In a bid to prove the effectiveness of hydrogen as a renewable fuel, Victorien Erussard and Jérôme Delafosse will sail around a world in a boat powered by the gas – made from the elements they encounter on the way. “The problem is that 95 per cent of the hydrogen that you use already is made out of fossil energies,” says Delafosse. “We will produce hydrogen onboard from the ocean, we will clean and purify the water and then we will electrolyse it and then compress it in tank storage.”

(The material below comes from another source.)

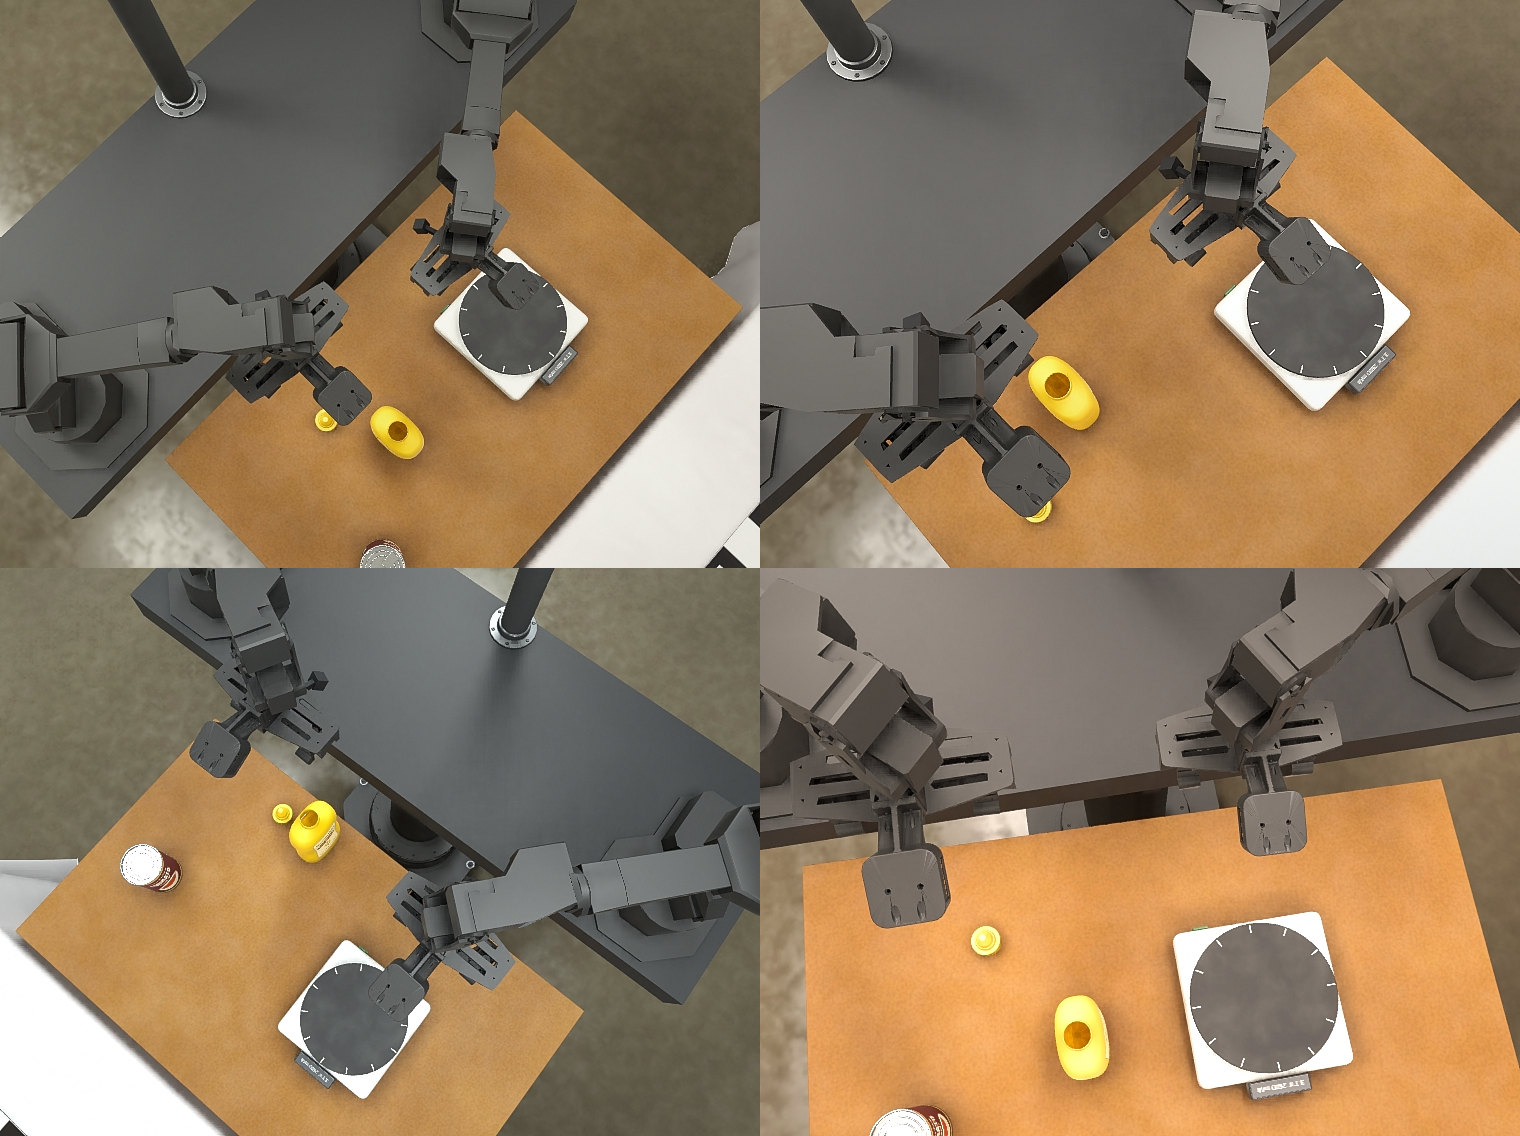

The Energy Observer, which sets sail from Paris in May 2017, is an ex-racing catamaran that can generate hydrogen from 130 square meters of solar panels, two wind turbines, a traction kite and two reversible electric motors. Explorer Delafosse, 45, and Erussard, 37, an experienced offshore racer, partnered with French research centre CEA-LITEN to develop the technology. “When we are over-producing energy, when we have a lot of wind and sun, the idea was not to waste this energy and to just keep it on board,” says Delafosse. “Hydrogen is the best way to do this because it’s very light and the efficiency of hydrogen is three times more than just fuel.”
The Energy Observer has hydrogen tanks instead of a battery, so even though it weighs 30 tonnes, it is nearly three times lighter than MS Tûranor PlanetSolar, the last solar powered boat to circumnavigate the globe. In theory it can also go three times faster – a potential top speed of 42 knots – although in practice Delafosse expects it to cruise at eight to 10 knots. However, whereas the PlanetSolar went round the world in 18 months, the sponsor-funded Energy Observer team expects to take six years, at a cost of €4m (£3.42m) per year.
Why so slow? Because Energy Observer is set to make 101 stops, showcasing the potential of renewable energy at stop-offs around the world. “We can use this technology in hotels, in houses, in cars… the idea is to be less dependent on the network,” Delafosse says. “It shows how fast things can happen: as it did in London at the turn of the last century with [moving from] horses to cars, it will happen with renewable energy.”